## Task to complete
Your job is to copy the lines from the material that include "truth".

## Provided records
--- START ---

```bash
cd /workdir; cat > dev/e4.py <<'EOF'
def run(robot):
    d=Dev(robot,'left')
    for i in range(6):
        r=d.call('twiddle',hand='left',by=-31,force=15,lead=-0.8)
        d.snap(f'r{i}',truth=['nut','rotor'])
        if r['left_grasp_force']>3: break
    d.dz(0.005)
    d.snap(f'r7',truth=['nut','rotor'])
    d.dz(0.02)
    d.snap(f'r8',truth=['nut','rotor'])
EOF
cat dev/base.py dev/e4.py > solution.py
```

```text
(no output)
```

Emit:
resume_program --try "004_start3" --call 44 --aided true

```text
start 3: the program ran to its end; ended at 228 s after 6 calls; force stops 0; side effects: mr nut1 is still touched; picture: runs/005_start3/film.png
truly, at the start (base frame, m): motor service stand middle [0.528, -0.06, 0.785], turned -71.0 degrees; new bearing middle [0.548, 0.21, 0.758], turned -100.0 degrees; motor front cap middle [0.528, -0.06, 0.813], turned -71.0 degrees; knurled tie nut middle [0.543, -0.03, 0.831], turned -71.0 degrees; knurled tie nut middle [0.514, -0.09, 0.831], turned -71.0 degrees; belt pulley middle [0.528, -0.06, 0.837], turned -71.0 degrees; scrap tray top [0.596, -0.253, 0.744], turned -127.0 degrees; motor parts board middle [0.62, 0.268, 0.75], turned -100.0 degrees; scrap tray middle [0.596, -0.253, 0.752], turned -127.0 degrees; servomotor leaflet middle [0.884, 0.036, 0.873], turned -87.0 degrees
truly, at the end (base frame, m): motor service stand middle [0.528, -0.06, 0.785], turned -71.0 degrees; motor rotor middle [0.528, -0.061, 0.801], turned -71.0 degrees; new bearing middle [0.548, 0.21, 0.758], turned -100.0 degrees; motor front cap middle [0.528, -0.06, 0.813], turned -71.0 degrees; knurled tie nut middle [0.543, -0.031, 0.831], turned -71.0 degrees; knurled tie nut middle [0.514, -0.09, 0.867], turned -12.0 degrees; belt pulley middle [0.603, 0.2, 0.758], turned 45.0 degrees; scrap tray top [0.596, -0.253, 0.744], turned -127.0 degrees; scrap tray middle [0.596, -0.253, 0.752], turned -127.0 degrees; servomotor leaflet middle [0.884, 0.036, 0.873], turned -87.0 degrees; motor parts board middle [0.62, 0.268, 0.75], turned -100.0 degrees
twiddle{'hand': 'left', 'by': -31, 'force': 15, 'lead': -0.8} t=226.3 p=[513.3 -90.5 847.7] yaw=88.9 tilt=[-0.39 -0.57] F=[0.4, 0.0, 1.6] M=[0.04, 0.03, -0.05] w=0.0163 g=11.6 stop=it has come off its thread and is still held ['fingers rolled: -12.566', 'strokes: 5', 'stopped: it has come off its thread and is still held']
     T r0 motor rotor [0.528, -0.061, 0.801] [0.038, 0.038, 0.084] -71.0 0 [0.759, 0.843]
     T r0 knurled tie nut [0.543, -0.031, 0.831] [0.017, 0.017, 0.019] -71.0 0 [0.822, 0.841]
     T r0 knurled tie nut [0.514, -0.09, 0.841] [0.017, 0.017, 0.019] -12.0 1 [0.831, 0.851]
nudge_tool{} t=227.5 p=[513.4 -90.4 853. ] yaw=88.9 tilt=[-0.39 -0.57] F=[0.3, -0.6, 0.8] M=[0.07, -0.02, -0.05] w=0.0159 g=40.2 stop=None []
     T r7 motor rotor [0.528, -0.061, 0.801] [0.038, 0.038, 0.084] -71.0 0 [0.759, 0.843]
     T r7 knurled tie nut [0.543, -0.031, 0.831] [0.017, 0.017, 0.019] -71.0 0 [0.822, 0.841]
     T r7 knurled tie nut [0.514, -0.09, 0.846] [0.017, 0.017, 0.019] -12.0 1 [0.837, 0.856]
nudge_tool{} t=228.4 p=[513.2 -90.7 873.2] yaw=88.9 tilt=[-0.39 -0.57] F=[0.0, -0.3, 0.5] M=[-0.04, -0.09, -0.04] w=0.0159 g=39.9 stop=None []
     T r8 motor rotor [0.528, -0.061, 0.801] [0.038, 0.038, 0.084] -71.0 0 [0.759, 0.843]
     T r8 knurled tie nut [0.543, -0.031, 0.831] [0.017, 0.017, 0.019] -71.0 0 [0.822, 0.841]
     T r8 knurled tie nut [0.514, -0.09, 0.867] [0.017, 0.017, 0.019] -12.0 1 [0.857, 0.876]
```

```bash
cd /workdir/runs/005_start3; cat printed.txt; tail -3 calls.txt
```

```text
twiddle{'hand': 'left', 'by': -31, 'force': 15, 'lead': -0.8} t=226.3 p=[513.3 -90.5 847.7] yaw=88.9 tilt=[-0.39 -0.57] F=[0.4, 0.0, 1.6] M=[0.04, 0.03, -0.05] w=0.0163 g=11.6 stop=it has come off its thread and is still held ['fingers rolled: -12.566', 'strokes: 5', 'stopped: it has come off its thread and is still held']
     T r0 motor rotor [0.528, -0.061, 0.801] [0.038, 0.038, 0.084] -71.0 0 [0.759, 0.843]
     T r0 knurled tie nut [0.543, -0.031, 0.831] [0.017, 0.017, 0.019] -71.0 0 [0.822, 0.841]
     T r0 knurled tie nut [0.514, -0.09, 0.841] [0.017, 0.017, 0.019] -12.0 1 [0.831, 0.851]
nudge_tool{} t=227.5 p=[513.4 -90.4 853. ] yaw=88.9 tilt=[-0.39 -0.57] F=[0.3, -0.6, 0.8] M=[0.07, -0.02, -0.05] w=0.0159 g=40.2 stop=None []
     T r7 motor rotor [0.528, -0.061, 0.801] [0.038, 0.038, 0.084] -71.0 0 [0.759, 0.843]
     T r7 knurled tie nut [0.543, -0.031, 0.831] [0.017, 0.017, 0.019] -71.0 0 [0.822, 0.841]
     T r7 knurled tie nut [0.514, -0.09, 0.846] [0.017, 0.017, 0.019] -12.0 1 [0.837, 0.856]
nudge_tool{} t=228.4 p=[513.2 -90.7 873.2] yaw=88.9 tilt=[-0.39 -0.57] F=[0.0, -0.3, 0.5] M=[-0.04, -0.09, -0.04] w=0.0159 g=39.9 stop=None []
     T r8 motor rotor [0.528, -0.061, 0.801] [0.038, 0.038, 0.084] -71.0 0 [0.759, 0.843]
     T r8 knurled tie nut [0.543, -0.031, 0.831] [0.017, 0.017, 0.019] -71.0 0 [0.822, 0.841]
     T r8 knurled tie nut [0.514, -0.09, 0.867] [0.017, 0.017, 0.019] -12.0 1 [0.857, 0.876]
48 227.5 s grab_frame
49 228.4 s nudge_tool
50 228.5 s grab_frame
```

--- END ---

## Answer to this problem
        d.snap(f'r{i}',truth=['nut','rotor'])
    d.snap(f'r7',truth=['nut','rotor'])
    d.snap(f'r8',truth=['nut','rotor'])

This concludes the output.